On March 14, 1997 our lives were changed forever. The grandson living with us was murdered. The murderer was an acquaintance who wanted our grandson’s old car. Over night we were thrown into a world of Police, Homicide Detectives, Medical Examiners, Assistance District Attorneys, Defense Lawyers, Court delays, plea bargaining and all the inside politics that goes on during each phase. But we finally prevailed by going directly to the District Attorney whenever we thought we were being victimized again. The murderer is now serving a life without possibility of parole sentence in state prison. My wife and I have spent considerable time over the past several years lobbying the Governor, State Senators and State Representatives for more victims’ rights and a better criminal justice system. At the present time we are slowly returning to “normal”. It has taken a long time to be able to think about anything other than what happened to our grandson and family. But with the passage of time and a lot of help we will be okay. We are planning to make up for lost time. We have kids and grandkids from California, to southern Florida, to eastern Oklahoma and southern Minnesota. We hope to keep the wheels humming. 

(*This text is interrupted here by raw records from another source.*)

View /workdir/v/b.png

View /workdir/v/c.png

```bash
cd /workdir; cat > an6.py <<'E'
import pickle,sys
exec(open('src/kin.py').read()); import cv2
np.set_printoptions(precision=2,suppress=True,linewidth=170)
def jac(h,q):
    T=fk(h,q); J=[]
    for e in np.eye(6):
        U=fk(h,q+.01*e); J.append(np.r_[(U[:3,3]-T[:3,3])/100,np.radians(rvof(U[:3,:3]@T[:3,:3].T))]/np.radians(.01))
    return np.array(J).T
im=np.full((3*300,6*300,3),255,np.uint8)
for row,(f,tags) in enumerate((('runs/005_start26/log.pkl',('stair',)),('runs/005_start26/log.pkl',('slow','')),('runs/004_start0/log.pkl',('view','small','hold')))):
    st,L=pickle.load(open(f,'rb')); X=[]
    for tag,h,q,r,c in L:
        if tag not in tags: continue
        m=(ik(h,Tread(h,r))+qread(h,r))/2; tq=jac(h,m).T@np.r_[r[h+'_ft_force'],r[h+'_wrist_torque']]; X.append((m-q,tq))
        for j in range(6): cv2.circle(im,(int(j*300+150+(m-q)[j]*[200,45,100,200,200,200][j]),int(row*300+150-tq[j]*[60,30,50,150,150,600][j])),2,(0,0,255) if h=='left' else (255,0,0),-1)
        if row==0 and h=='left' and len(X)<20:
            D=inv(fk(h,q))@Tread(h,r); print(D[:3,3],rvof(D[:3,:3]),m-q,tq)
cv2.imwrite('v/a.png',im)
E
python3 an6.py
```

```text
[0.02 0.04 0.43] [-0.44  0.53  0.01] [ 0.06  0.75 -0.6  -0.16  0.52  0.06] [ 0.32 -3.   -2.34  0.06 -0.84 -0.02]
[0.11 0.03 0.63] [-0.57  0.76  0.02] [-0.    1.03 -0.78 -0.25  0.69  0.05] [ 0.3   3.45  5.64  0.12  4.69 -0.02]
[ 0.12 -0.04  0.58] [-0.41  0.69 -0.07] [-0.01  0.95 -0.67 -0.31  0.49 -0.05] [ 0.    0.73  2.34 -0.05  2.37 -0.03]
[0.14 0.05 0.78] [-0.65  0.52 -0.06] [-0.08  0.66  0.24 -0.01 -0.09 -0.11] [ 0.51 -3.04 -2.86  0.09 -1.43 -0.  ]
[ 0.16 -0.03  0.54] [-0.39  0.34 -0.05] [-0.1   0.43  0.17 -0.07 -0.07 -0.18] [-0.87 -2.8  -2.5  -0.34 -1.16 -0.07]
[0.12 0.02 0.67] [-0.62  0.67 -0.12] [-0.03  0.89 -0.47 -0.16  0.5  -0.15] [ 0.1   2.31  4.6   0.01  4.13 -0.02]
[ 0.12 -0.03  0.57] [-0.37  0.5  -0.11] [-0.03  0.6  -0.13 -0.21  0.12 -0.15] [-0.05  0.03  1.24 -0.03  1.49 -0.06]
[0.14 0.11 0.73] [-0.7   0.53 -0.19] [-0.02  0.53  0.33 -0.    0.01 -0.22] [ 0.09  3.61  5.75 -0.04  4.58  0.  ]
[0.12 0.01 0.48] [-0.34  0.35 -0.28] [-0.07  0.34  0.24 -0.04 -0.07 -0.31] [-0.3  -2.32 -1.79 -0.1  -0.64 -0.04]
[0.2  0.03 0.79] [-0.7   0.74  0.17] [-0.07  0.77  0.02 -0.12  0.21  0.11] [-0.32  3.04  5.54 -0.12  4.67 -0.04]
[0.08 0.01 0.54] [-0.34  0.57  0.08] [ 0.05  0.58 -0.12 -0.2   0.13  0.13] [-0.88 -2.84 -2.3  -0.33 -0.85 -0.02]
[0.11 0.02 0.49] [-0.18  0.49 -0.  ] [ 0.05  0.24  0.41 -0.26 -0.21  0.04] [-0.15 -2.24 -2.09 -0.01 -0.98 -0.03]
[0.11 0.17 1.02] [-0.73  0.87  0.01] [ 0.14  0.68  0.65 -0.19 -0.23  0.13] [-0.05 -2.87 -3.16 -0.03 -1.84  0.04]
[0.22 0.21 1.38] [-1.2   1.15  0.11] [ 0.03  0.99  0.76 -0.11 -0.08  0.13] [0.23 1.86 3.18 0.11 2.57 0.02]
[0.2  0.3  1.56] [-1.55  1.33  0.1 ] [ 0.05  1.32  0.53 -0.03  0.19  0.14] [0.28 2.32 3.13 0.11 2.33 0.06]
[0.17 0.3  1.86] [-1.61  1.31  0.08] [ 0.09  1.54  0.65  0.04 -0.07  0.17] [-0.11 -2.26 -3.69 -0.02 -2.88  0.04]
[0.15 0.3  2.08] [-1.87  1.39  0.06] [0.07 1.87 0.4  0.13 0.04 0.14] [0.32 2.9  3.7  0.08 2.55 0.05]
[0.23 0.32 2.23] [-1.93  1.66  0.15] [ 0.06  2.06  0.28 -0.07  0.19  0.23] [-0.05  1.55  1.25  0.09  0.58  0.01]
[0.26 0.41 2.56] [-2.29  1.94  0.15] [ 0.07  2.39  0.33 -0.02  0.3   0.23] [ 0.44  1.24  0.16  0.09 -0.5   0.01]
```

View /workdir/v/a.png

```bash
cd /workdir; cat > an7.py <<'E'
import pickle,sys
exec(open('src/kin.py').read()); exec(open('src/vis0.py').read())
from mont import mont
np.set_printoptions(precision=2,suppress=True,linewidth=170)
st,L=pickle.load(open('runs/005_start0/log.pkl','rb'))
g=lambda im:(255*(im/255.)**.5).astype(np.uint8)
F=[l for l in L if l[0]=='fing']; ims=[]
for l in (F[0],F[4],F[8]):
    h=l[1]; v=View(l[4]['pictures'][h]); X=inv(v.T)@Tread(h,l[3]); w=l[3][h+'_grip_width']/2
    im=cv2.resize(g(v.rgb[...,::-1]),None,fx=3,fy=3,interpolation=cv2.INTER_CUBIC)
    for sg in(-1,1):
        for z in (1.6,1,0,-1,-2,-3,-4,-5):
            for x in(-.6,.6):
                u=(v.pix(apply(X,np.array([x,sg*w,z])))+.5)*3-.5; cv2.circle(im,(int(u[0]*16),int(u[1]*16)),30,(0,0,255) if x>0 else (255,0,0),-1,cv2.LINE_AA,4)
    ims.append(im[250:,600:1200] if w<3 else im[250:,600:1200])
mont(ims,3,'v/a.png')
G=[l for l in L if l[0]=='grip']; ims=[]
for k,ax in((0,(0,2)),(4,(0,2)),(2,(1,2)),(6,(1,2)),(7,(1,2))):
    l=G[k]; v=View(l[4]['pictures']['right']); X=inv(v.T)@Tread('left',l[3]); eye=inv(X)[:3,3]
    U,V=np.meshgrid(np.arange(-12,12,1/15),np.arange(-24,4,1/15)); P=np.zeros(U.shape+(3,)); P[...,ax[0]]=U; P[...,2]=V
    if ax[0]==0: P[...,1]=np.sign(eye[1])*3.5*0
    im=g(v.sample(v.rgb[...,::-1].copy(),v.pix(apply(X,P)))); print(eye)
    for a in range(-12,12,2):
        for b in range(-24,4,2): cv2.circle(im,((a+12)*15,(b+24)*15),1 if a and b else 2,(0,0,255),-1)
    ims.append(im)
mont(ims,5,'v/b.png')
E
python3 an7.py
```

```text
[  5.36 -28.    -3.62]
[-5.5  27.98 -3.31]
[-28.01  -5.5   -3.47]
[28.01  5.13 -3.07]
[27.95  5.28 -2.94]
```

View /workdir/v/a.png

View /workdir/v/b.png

The following links will take you to web pages about aircraft I worked on and/or provided the operating units technical and material support. I sincerely hope you will take the time to follow these links 

http://www.vectorsite.net/twuav01.html  The history of early US target drones, leading up to the type I flew on the OQ Ranges 

http://www.vectorsite.net/twuav04.html  The history of drone reconnaissance during the  1960s and 1970s. This link gives a year by year detailed history and analysis of the progression of the early rather simple drones to the final complex, multi-mission craft. 

 http://www.55srwa.org/55_bruce.html  A narrative story about drones in Southeast Asia covering the drones, the launch aircraft, the recovery team, operational history, mission profiles and a list of major accomplishments. This link also concludes with a story about the U-2 and SR-71 aircraft. 

http://www.55srwa.org/55_vietnam.html  The history of the RB-47 & RC-135 aircraft from the 1950s thru their missions in Vietnam 

http://www.wpafb.af.mil/museum/annex/an50.html  The Ryan SPA154 developed in the late 1960s.  

The history of US drones after the SPA154 has been sometimes stop and go, sometimes full speed ahead with one or many contractors, with fly-offs for contracts, which have lead to the present day Global Hawk and Predator. If the past is any indication of the future, you can rest assured that there are plenty of other specialized drones in the hangers somewhere and more (smaller and/or larger) on the drawing boards in every forward thinking contractor.